When Is Voluntary Disclosure Voluntary?

In the recent decision of Worsfold v. The Queen (2012 FC 644), the Federal Court held that a taxpayer's disclosure under the Voluntary Disclosures Program (the "VDP") was "voluntary", even though the Canada Revenue Agency (the "CRA") had started an enforcement action against a related party. Worsfold confirms that a link between the enforcement action and the disclosed information is what is important—not a link between the parties—when considering whether a disclosure made alongside an existing enforcement action is voluntary. Also, given that the sequence of events was integral to the findings in this case, this decision underscores the importance of keeping detailed records at every stage of a voluntary disclosure.

VDP

As most tax practitioners know, the VDP allows taxpayers to voluntarily correct inaccurate or incomplete information, or disclose information not previously reported in previous dealings with the CRA. In order to be "valid", a disclosure must meet four conditions: (i) it must be voluntary, (ii) it must be complete, (iii) it must involve the application or potential application of a penalty, and (iv) it must generally include information that is more than one year overdue. If the taxpayer's disclosure is accepted as valid, the Minister may exercise her discretion under subsection 220(3.1) of the Income Tax Act (the "Act")1 to cancel or waive penalties or interest otherwise payable under the Act.2 As the VDP is purely an administrative program, no appeal to the Tax Court is available if the CRA decides that the disclosure does not satisfy the four requirements.
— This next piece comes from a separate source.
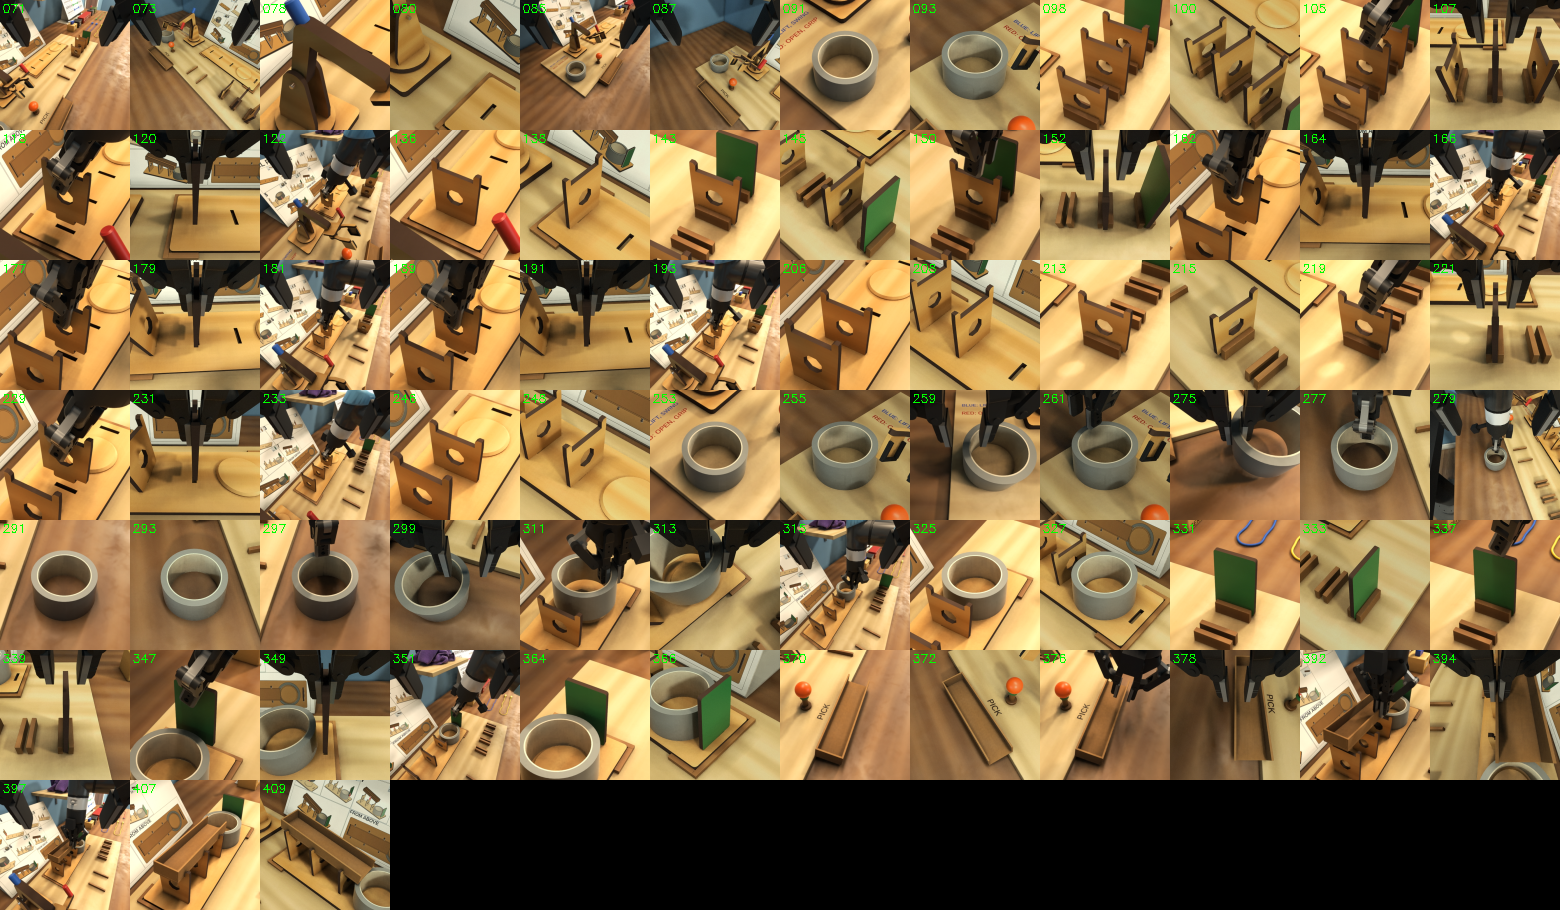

Instead, a dissatisfied taxpayer may request a second level review within the CRA, and if the disclosure is again deemed invalid, the taxpayer may apply for judicial review to the Federal Court on the basis that the decision is unreasonable.

Worsfold

In Worsfold, the principal applicant was a permanent resident of Canada who had not filed any tax returns or reported income to the CRA since his arrival to Canada in 2001. He was a director of a Canadian company (Stoneridge Inc.) in which he held a non-controlling, indirect, one-third interest. He was also the sole director and shareholder, and employee, of a British Virgin Islands company that provided management consulting services. The other applicants were his wife, the British Virgin Islands company, and a family trust whose trustees included the principal applicant and his wife.

In this case, the timeline of events...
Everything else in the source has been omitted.